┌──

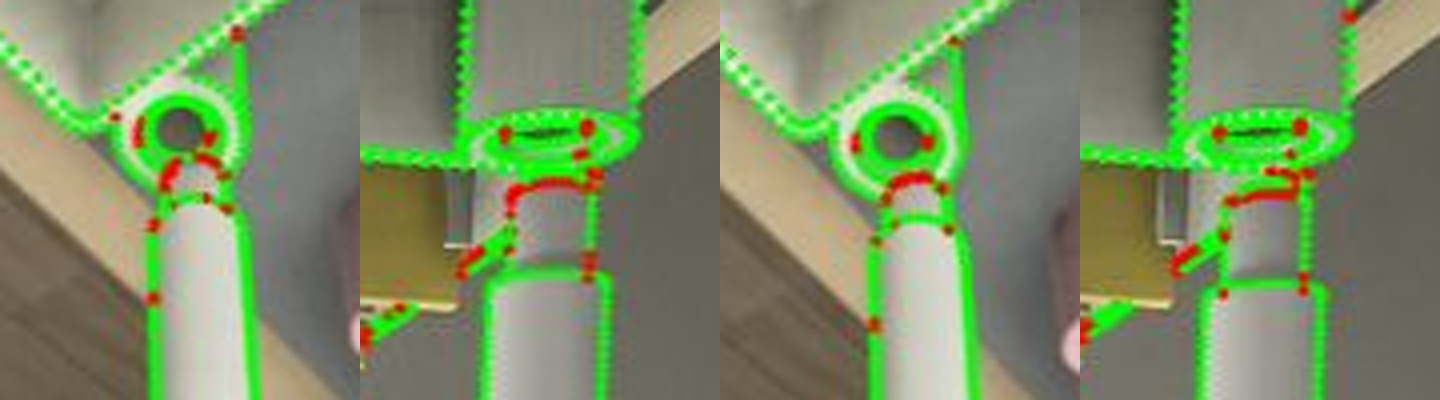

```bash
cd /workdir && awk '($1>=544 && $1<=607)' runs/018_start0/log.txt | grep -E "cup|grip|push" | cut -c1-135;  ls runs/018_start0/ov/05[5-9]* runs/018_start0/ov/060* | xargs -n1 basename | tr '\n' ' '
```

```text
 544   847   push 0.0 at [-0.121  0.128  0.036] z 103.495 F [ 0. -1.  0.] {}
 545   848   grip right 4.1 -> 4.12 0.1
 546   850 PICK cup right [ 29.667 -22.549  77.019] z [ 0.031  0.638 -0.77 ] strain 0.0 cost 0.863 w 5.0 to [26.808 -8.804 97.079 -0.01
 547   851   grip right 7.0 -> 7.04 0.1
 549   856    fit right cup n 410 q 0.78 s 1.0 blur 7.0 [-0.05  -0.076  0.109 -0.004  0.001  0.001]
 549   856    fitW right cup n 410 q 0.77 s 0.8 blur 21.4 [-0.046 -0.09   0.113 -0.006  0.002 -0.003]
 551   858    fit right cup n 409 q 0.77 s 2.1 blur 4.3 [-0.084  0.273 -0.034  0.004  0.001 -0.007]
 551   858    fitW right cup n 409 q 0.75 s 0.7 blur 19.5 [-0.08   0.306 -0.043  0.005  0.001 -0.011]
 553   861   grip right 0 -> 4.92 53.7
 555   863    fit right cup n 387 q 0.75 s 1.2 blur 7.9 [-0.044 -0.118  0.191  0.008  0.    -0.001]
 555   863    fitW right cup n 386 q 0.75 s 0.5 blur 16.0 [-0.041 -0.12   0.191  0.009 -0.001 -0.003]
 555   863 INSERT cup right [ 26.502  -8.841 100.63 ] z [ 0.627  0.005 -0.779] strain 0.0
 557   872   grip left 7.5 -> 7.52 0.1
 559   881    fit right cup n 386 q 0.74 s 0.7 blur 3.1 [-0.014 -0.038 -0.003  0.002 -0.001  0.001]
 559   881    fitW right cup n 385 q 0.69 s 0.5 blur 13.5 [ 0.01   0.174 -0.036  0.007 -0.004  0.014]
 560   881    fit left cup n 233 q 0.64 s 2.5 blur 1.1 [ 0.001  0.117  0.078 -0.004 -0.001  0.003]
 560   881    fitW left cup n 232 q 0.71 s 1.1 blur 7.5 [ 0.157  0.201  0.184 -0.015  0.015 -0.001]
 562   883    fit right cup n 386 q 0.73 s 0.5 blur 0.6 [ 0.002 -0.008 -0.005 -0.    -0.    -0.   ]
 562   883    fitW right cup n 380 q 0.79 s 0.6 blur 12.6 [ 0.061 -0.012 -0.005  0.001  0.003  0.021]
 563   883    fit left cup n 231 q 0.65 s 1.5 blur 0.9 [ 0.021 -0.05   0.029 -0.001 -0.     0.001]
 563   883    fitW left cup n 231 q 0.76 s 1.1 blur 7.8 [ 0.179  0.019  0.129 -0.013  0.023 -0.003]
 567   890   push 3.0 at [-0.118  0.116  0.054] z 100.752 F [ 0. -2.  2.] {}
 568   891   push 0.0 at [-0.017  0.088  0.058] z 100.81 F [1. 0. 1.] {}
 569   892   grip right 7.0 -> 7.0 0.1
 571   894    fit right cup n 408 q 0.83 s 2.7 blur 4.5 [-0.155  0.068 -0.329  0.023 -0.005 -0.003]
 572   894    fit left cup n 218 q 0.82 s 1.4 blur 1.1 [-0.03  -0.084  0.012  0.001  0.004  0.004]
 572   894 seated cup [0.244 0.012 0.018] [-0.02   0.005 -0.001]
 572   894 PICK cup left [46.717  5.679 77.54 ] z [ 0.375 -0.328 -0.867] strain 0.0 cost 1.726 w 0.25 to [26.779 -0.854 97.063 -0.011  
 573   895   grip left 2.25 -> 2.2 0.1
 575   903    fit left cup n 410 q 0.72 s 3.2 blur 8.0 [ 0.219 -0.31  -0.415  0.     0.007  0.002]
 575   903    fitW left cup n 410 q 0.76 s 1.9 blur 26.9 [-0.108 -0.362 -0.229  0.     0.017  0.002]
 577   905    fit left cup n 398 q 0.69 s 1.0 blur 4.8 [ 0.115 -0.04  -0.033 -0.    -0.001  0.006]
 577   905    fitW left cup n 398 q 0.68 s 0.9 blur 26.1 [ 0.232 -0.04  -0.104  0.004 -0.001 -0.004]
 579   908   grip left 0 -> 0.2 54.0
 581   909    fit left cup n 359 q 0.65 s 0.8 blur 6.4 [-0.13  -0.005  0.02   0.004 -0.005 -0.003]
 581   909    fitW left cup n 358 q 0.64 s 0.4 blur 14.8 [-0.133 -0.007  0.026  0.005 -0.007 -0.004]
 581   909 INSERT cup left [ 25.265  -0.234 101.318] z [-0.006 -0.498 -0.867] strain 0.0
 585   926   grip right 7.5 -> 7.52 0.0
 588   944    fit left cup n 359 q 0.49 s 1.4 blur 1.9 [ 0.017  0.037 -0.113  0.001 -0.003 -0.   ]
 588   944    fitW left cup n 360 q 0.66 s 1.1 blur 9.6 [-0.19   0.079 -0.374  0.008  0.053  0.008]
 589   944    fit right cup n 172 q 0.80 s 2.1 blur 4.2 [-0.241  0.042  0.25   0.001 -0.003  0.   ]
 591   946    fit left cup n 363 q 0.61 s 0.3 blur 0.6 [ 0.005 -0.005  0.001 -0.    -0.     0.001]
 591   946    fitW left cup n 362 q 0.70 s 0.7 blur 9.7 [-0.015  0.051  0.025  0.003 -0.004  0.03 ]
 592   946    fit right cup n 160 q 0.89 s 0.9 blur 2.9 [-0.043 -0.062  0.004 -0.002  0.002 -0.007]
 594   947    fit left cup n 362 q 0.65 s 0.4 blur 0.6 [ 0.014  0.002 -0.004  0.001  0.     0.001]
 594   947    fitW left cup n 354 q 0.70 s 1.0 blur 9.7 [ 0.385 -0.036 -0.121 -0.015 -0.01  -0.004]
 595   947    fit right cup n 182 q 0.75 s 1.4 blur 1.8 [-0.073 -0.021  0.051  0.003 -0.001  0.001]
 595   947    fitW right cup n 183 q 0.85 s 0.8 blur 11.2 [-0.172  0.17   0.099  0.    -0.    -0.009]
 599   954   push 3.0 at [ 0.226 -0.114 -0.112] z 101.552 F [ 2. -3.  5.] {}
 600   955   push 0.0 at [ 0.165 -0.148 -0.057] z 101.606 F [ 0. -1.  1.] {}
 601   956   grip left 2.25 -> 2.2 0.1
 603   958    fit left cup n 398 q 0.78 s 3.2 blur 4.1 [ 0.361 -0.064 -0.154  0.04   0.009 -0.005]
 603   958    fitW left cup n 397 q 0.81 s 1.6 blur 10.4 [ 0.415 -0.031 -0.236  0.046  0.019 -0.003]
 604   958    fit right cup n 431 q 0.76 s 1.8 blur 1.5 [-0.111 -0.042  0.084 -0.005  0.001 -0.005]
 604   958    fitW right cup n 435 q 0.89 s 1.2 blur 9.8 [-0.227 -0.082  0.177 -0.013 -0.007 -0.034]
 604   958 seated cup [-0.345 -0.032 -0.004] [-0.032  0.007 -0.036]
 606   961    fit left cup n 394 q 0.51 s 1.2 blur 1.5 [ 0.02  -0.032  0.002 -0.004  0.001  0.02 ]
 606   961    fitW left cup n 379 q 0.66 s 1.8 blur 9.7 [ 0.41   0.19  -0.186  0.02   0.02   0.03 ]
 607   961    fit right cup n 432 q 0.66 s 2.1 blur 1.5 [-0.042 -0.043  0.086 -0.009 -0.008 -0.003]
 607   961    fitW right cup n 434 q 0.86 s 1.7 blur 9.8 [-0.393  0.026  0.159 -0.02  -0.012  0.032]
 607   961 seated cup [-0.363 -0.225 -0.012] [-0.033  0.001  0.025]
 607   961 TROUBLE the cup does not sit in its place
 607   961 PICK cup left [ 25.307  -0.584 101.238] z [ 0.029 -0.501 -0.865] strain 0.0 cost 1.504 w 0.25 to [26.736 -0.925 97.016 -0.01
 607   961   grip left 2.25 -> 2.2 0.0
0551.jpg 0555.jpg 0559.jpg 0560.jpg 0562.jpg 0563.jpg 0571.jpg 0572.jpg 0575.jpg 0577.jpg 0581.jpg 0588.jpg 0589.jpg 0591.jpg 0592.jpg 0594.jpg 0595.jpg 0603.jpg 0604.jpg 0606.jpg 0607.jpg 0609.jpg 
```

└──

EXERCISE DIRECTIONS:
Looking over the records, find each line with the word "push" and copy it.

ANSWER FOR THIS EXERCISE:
cd /workdir && awk '($1>=544 && $1<=607)' runs/018_start0/log.txt | grep -E "cup|grip|push" | cut -c1-135;  ls runs/018_start0/ov/05[5-9]* runs/018_start0/ov/060* | xargs -n1 basename | tr '\n' ' '
 544   847   push 0.0 at [-0.121  0.128  0.036] z 103.495 F [ 0. -1.  0.] {}
 567   890   push 3.0 at [-0.118  0.116  0.054] z 100.752 F [ 0. -2.  2.] {}
 568   891   push 0.0 at [-0.017  0.088  0.058] z 100.81 F [1. 0. 1.] {}
 599   954   push 3.0 at [ 0.226 -0.114 -0.112] z 101.552 F [ 2. -3.  5.] {}
 600   955   push 0.0 at [ 0.165 -0.148 -0.057] z 101.606 F [ 0. -1.  1.] {}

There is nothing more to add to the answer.